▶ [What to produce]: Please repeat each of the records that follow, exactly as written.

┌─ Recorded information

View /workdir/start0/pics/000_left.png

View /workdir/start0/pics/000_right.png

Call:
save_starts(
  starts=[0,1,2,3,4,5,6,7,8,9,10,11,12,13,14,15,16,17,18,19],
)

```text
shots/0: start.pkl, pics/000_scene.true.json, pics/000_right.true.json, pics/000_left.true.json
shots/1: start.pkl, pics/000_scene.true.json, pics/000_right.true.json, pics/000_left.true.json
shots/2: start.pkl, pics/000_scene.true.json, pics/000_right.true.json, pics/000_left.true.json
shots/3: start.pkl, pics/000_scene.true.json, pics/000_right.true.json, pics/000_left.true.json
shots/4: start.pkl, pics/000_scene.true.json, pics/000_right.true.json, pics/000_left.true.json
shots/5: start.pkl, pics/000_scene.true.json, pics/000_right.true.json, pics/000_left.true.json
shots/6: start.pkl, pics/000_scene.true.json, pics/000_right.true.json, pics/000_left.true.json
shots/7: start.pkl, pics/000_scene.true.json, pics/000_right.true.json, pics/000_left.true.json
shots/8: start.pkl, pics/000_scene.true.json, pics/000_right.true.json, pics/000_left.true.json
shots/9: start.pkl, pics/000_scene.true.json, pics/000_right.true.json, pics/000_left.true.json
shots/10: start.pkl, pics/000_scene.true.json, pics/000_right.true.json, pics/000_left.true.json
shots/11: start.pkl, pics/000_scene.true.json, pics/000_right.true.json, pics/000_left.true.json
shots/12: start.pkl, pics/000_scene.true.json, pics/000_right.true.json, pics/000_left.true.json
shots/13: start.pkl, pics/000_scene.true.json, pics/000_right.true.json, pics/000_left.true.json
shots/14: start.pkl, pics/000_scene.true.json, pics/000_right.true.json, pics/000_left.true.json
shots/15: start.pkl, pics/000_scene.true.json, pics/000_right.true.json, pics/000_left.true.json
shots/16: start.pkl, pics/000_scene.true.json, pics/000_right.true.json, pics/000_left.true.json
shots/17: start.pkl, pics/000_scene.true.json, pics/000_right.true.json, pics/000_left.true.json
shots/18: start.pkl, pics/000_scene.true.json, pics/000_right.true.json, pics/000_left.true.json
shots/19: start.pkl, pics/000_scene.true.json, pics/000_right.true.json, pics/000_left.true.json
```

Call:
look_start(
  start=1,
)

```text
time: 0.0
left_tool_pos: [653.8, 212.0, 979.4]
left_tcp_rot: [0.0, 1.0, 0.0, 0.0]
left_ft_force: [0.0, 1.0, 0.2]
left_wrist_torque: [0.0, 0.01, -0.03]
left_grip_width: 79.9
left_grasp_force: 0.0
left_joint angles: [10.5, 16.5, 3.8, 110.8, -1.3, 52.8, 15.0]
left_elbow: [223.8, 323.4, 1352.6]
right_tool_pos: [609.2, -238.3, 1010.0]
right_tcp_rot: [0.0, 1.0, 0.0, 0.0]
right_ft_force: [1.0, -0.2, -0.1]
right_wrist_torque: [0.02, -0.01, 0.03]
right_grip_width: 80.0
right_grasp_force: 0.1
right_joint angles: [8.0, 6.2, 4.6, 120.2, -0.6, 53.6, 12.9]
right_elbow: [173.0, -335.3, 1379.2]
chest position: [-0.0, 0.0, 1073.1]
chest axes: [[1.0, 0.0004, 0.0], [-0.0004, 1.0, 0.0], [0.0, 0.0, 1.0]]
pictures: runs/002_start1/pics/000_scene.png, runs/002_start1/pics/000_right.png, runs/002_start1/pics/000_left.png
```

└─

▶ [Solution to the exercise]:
View /workdir/start0/pics/000_left.png

View /workdir/start0/pics/000_right.png

Call:
save_starts(
  starts=[0,1,2,3,4,5,6,7,8,9,10,11,12,13,14,15,16,17,18,19],
)

```text
shots/0: start.pkl, pics/000_scene.true.json, pics/000_right.true.json, pics/000_left.true.json
shots/1: start.pkl, pics/000_scene.true.json, pics/000_right.true.json, pics/000_left.true.json
shots/2: start.pkl, pics/000_scene.true.json, pics/000_right.true.json, pics/000_left.true.json
shots/3: start.pkl, pics/000_scene.true.json, pics/000_right.true.json, pics/000_left.true.json
shots/4: start.pkl, pics/000_scene.true.json, pics/000_right.true.json, pics/000_left.true.json
shots/5: start.pkl, pics/000_scene.true.json, pics/000_right.true.json, pics/000_left.true.json
shots/6: start.pkl, pics/000_scene.true.json, pics/000_right.true.json, pics/000_left.true.json
shots/7: start.pkl, pics/000_scene.true.json, pics/000_right.true.json, pics/000_left.true.json
shots/8: start.pkl, pics/000_scene.true.json, pics/000_right.true.json, pics/000_left.true.json
shots/9: start.pkl, pics/000_scene.true.json, pics/000_right.true.json, pics/000_left.true.json
shots/10: start.pkl, pics/000_scene.true.json, pics/000_right.true.json, pics/000_left.true.json
shots/11: start.pkl, pics/000_scene.true.json, pics/000_right.true.json, pics/000_left.true.json
shots/12: start.pkl, pics/000_scene.true.json, pics/000_right.true.json, pics/000_left.true.json
shots/13: start.pkl, pics/000_scene.true.json, pics/000_right.true.json, pics/000_left.true.json
shots/14: start.pkl, pics/000_scene.true.json, pics/000_right.true.json, pics/000_left.true.json
shots/15: start.pkl, pics/000_scene.true.json, pics/000_right.true.json, pics/000_left.true.json
shots/16: start.pkl, pics/000_scene.true.json, pics/000_right.true.json, pics/000_left.true.json
shots/17: start.pkl, pics/000_scene.true.json, pics/000_right.true.json, pics/000_left.true.json
shots/18: start.pkl, pics/000_scene.true.json, pics/000_right.true.json, pics/000_left.true.json
shots/19: start.pkl, pics/000_scene.true.json, pics/000_right.true.json, pics/000_left.true.json
```

Call:
look_start(
  start=1,
)

```text
time: 0.0
left_tool_pos: [653.8, 212.0, 979.4]
left_tcp_rot: [0.0, 1.0, 0.0, 0.0]
left_ft_force: [0.0, 1.0, 0.2]
left_wrist_torque: [0.0, 0.01, -0.03]
left_grip_width: 79.9
left_grasp_force: 0.0
left_joint angles: [10.5, 16.5, 3.8, 110.8, -1.3, 52.8, 15.0]
left_elbow: [223.8, 323.4, 1352.6]
right_tool_pos: [609.2, -238.3, 1010.0]
right_tcp_rot: [0.0, 1.0, 0.0, 0.0]
right_ft_force: [1.0, -0.2, -0.1]
right_wrist_torque: [0.02, -0.01, 0.03]
right_grip_width: 80.0
right_grasp_force: 0.1
right_joint angles: [8.0, 6.2, 4.6, 120.2, -0.6, 53.6, 12.9]
right_elbow: [173.0, -335.3, 1379.2]
chest position: [-0.0, 0.0, 1073.1]
chest axes: [[1.0, 0.0004, 0.0], [-0.0004, 1.0, 0.0], [0.0, 0.0, 1.0]]
pictures: runs/002_start1/pics/000_scene.png, runs/002_start1/pics/000_right.png, runs/002_start1/pics/000_left.png
```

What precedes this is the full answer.